Inoltre, era stata «correttamente compiuta la valutazione, sul piano ambientale e paesaggistico, degli “effetti cumulativi” della globalità dell’opera sino alla connessione con la rete nazionale (Tap e Srg-Snam Rete Gas), e degli “impatti ambientali”».

Sono queste le motivazioni con cui, il 12 maggio scorso, i giudici hanno disposto l’assoluzione di 18 imputati finiti a processo per presunte irregolarità nella realizzazione dell’opera. Le accuse erano, a vario titolo, di deturpamento di bellezze naturali, danneggiamento, violazione del testo unico in materia edilizia, inquinamento ambientale per lavori di realizzazione del tratto terminale salentino del gasdotto.

Le motivazioni della sentenza sono state depositate l’8 novembre del 2025.

In riferimento all’accusa di danneggiamento collegato all’espianto degli ulivi, il Tribunale ha ritenuto che la condotta posta in essere dalla società fosse «lecita», perché conforme alle linee guida in materia «relative» alla legge della Regione Puglia numero 14 per la «tutela e valorizzazione del paesaggio degli ulivi monumentali della Puglia».

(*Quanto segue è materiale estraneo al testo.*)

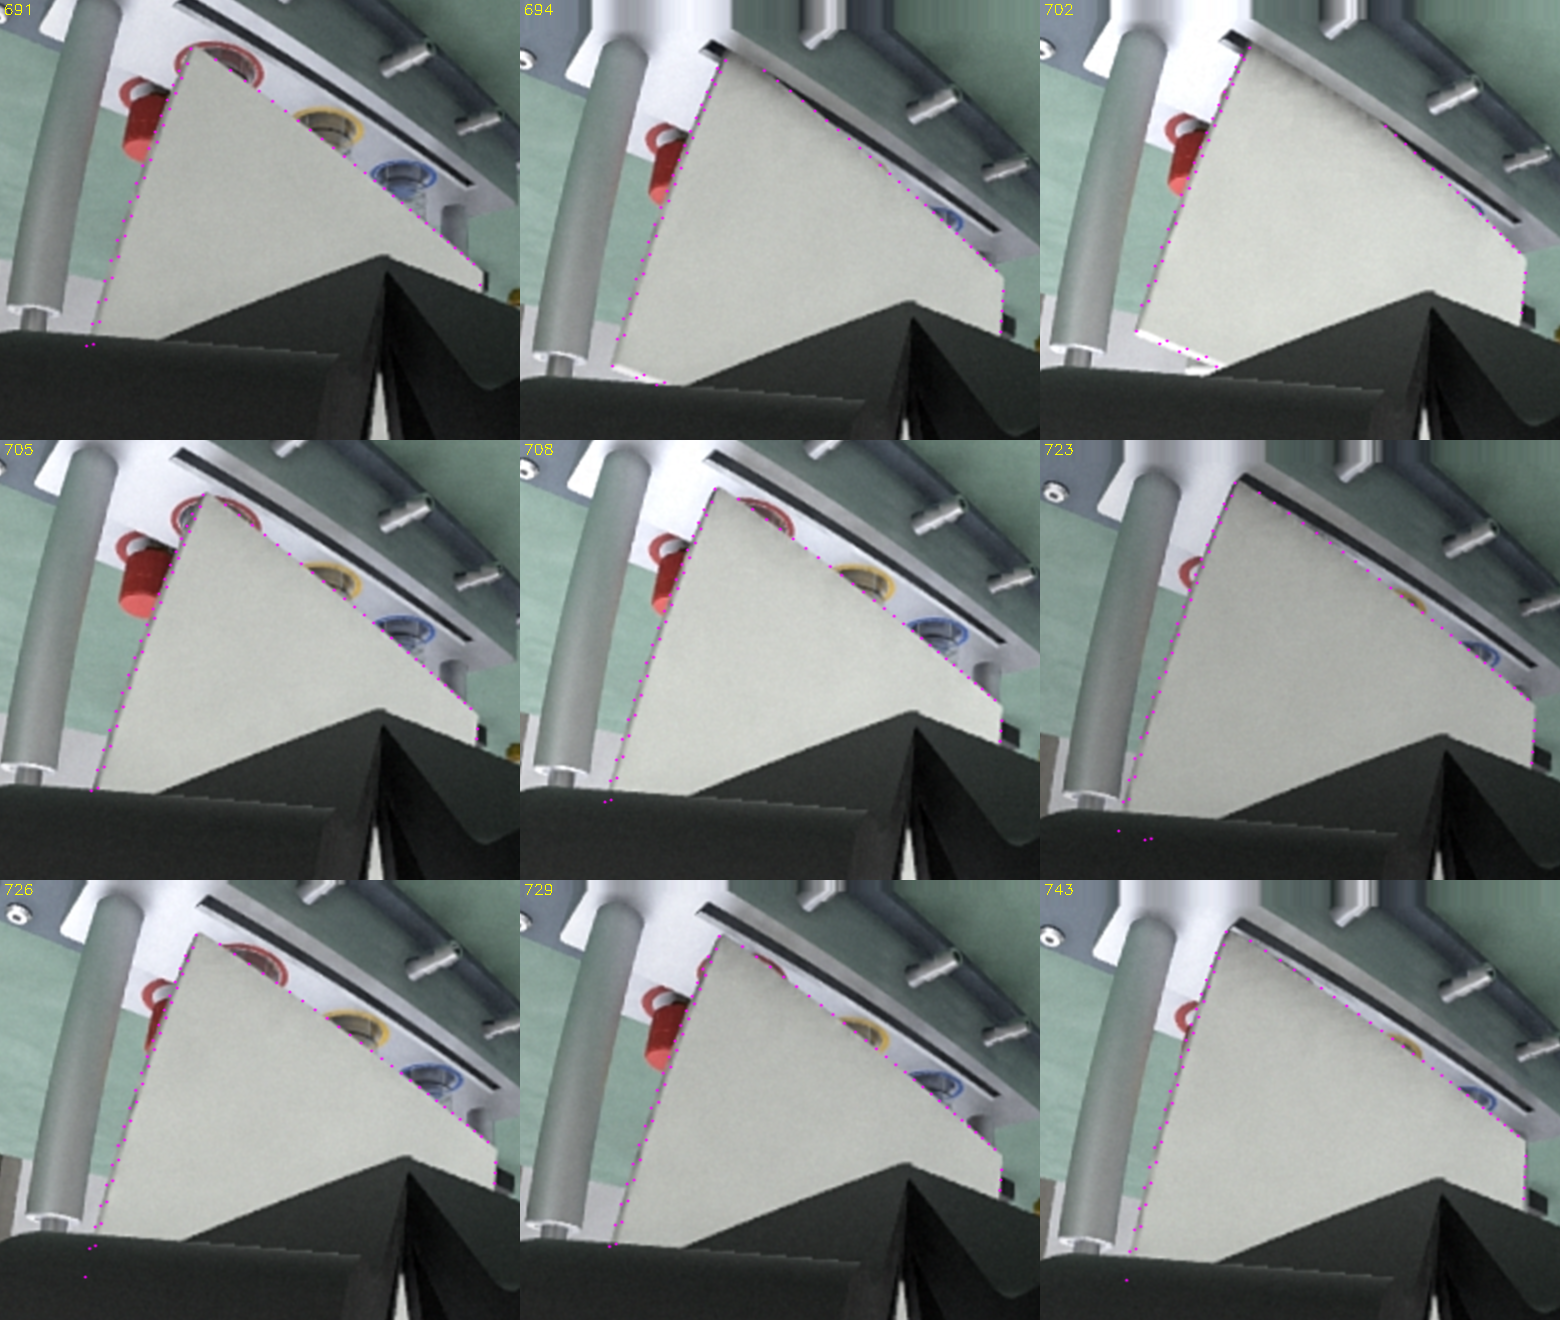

Il giudice, viene evidenziato in una nota «non ha ravvisato la sussistenza del nesso di causalità fra la condotta di espianto e la morte degli ulivi, tenuto conto della concomitante azione distruttiva del noto batterio Xylella fastidiosa, il cui periodo di incubazione è variabile e non preventivabile, sfuggendo in alcuni casi al controllo degli esami preventivi».

Per quel che riguarda il capo di imputazione relativo all’inquinamento ambientale colposo, il Tribunale ha considerato «la condotta contestata come non connotata di abusività e, soprattutto, ha ritenuto che lo sversamento non fosse connotato da significatività». Non sussistendo il reato «presupposto», ha preso atto della non ricorrenza dell’illecito amministrativo collegato al reato contestato a Tap.